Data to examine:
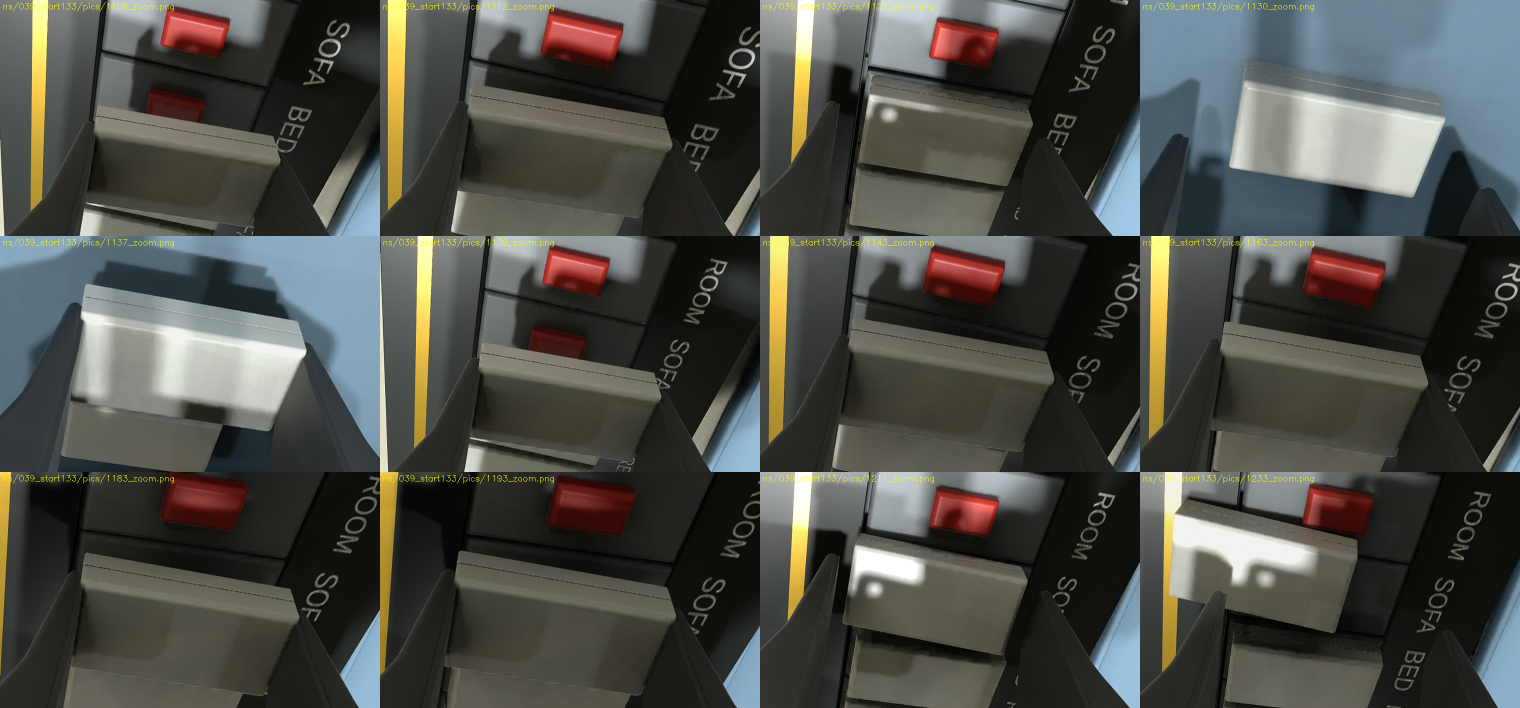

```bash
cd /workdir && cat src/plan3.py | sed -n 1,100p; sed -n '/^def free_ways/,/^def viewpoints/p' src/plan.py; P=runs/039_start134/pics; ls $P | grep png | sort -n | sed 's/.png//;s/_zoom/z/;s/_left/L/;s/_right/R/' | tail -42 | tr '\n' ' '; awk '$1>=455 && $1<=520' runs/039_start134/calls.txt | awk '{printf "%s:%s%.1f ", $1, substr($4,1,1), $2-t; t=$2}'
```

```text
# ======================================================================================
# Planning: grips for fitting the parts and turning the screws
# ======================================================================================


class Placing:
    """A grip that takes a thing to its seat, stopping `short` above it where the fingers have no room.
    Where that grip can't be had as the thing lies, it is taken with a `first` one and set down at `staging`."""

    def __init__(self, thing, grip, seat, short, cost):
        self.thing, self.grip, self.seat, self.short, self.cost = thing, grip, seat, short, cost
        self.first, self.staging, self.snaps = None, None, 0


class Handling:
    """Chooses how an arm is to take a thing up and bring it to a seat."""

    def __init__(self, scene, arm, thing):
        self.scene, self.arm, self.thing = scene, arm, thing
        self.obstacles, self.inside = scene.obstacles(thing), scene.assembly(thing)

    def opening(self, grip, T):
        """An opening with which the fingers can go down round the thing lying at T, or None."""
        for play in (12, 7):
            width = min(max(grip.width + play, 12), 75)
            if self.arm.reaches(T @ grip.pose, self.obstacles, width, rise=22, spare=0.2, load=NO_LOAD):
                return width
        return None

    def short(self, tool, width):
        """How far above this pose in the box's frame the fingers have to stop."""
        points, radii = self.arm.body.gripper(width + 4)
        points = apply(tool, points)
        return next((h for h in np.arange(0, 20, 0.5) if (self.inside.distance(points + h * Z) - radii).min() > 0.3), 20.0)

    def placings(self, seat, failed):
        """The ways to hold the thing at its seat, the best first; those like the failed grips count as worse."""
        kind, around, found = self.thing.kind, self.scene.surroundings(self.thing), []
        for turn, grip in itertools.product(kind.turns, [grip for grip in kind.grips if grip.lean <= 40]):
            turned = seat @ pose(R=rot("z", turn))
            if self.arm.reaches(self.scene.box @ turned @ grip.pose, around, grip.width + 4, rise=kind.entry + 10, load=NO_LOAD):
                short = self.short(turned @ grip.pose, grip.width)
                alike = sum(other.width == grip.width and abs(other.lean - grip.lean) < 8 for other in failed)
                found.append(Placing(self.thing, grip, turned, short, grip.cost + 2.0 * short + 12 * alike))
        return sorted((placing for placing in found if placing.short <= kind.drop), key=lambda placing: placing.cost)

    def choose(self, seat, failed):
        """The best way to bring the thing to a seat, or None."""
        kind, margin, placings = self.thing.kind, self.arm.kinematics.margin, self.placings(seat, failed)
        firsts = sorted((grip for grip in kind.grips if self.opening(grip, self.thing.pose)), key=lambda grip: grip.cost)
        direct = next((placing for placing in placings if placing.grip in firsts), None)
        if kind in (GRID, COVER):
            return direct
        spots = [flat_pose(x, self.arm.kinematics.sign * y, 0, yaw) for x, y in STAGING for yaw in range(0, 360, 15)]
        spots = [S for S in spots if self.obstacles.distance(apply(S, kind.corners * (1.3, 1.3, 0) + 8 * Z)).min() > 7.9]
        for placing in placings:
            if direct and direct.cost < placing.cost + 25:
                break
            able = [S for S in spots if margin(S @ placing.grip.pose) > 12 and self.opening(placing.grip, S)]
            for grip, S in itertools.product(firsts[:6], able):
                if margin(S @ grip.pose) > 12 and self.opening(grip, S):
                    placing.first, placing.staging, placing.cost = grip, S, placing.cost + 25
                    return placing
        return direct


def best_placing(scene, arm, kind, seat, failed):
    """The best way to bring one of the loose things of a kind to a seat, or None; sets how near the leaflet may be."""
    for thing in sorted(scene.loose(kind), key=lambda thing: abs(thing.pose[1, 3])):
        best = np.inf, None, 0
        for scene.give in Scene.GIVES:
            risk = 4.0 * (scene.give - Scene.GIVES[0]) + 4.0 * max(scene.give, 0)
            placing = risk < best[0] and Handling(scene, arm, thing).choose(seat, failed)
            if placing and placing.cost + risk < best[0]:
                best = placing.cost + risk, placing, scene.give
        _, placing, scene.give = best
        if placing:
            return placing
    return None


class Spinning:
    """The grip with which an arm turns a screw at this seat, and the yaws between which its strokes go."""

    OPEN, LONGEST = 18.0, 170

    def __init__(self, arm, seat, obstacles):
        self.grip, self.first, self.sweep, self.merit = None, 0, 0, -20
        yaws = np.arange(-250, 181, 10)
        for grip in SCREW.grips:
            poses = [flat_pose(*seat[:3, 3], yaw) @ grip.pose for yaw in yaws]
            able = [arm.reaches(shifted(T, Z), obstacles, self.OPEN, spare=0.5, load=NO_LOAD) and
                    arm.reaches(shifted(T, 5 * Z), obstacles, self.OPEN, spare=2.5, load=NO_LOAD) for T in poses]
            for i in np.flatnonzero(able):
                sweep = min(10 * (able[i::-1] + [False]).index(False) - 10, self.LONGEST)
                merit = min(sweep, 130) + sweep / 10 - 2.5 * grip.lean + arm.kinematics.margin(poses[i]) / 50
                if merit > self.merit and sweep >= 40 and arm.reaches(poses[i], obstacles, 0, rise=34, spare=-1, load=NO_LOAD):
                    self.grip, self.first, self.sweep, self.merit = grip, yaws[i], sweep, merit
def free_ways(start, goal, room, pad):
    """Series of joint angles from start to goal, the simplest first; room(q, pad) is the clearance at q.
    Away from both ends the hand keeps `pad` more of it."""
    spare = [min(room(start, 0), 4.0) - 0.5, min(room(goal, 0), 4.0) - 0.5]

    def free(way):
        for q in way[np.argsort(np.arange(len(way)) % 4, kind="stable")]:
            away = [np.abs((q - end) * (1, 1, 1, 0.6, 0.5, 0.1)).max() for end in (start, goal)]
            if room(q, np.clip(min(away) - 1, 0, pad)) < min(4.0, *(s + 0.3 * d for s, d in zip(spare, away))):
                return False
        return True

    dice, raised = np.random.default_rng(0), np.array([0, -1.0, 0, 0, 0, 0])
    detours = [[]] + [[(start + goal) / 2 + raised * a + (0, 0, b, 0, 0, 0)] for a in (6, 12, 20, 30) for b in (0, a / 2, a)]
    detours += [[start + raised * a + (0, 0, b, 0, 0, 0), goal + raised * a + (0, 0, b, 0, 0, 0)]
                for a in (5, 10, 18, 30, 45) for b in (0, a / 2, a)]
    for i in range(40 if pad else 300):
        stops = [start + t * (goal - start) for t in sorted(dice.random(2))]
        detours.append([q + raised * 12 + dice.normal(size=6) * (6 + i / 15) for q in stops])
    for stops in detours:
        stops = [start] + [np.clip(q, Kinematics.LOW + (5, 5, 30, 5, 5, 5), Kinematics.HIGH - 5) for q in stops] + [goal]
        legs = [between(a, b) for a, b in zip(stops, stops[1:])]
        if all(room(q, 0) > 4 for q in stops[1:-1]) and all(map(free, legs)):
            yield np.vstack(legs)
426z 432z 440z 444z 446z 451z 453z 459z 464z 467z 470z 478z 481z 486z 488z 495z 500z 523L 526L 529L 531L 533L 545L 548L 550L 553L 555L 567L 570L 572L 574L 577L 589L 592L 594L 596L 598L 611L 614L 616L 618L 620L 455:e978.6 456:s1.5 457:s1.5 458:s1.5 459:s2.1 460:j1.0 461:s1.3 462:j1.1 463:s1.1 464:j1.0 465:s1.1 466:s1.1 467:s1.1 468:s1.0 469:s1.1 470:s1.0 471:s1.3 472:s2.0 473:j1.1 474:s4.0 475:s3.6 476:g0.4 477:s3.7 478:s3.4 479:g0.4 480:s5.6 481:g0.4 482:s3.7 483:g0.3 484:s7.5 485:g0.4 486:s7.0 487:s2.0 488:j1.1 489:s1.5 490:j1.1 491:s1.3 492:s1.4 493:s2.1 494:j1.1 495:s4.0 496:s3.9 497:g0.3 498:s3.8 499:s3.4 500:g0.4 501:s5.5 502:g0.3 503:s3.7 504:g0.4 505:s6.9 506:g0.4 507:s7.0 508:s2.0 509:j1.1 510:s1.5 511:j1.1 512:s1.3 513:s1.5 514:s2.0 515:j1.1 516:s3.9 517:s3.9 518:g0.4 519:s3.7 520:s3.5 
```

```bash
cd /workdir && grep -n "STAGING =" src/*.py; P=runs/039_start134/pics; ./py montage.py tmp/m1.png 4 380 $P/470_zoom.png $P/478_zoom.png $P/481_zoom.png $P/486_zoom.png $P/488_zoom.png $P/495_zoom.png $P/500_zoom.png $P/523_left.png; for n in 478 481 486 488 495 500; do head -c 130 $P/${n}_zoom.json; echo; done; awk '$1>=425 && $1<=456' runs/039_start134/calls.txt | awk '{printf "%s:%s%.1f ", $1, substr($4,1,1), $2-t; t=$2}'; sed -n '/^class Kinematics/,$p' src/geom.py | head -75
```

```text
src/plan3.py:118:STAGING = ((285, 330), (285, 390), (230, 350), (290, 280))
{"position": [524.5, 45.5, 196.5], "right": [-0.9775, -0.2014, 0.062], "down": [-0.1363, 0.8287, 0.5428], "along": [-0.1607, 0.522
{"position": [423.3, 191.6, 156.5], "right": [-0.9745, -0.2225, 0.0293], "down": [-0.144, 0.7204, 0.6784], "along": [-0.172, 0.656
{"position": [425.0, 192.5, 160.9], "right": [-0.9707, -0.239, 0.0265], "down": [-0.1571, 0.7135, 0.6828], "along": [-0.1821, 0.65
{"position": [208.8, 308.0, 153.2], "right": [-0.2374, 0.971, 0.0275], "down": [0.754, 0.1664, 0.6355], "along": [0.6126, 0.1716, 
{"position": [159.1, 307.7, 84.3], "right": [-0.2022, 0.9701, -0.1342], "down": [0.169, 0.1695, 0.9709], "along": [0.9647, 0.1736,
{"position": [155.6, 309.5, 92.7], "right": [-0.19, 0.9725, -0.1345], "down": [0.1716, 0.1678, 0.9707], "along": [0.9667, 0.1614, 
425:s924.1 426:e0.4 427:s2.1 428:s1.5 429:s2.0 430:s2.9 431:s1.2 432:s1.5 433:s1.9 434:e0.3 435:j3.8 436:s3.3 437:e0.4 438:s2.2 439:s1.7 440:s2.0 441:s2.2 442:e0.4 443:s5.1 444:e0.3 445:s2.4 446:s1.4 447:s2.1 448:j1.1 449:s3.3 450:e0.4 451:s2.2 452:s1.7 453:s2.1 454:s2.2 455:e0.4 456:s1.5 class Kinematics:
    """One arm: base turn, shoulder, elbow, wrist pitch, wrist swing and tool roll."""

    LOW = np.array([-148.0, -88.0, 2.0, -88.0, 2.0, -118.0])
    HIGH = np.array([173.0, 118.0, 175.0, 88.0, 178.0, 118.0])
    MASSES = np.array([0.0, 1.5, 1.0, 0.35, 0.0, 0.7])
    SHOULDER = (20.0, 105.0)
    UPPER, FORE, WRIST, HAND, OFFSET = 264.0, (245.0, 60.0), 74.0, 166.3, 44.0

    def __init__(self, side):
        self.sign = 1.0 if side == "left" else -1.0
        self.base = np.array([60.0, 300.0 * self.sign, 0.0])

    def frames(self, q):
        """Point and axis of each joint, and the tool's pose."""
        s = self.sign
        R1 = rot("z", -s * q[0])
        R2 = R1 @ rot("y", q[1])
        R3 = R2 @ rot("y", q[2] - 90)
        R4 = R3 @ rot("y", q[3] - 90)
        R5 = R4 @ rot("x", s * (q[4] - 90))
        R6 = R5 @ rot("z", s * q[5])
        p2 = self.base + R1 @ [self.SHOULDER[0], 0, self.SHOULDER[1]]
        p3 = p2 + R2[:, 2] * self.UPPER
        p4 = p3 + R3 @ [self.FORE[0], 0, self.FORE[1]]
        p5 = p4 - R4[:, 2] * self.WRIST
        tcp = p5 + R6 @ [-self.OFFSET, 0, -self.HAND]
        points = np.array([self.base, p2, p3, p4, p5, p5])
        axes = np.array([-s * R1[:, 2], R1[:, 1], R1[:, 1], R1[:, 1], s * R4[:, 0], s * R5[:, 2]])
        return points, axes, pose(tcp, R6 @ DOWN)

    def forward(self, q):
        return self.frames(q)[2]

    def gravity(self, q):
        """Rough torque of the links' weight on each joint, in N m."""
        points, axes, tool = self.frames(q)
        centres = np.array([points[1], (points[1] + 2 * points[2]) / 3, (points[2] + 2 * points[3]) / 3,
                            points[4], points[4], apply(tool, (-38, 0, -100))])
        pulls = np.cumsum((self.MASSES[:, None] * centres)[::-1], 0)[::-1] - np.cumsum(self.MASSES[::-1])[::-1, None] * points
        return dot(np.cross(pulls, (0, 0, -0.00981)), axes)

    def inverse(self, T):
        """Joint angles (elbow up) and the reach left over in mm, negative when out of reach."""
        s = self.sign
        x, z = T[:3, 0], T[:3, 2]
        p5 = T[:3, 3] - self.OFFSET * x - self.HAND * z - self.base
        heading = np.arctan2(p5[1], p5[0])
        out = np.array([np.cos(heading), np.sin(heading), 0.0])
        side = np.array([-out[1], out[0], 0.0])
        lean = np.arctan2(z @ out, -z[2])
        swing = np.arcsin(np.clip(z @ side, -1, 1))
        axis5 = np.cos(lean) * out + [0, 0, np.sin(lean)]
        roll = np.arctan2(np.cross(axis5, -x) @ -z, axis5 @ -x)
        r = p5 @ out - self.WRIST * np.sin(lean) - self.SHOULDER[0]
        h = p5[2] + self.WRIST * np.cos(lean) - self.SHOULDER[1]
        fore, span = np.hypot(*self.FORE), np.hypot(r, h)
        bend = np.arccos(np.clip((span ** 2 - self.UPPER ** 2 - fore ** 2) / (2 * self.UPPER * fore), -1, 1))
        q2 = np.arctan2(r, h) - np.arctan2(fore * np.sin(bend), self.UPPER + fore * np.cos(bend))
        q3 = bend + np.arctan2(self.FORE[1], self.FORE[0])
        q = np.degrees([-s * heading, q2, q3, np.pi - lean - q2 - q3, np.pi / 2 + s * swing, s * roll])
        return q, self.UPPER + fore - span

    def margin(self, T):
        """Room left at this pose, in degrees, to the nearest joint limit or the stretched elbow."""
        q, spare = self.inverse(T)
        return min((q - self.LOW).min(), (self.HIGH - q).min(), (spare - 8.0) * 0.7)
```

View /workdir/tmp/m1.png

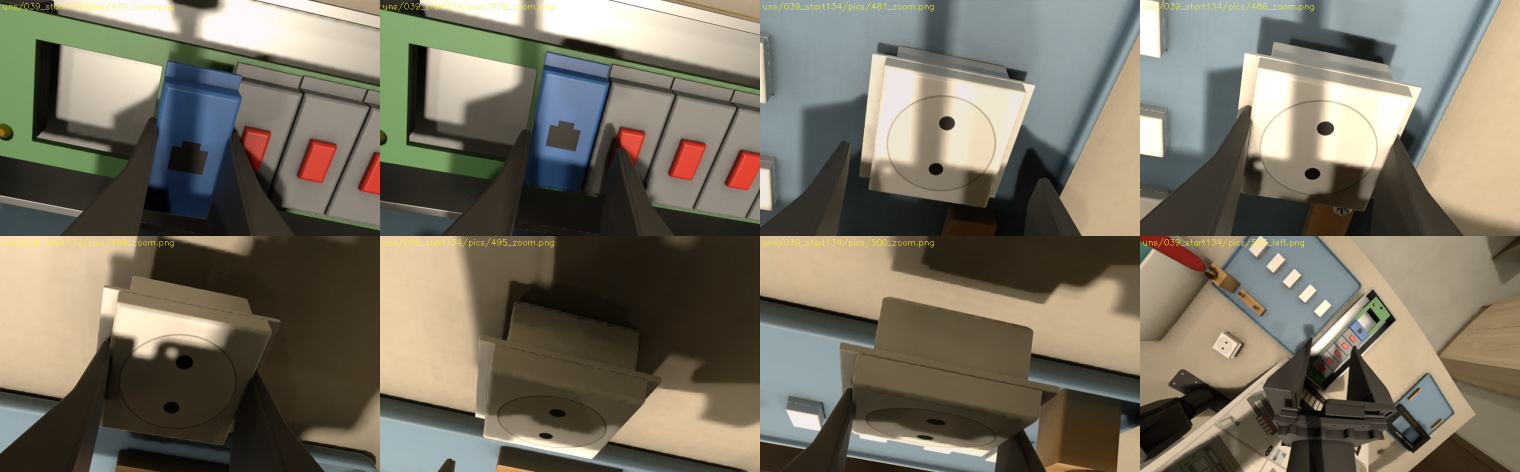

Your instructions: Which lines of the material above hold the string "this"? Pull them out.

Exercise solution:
        """How far above this pose in the box's frame the fingers have to stop."""
    """The grip with which an arm turns a screw at this seat, and the yaws between which its strokes go."""
        """Room left at this pose, in degrees, to the nearest joint limit or the stretched elbow."""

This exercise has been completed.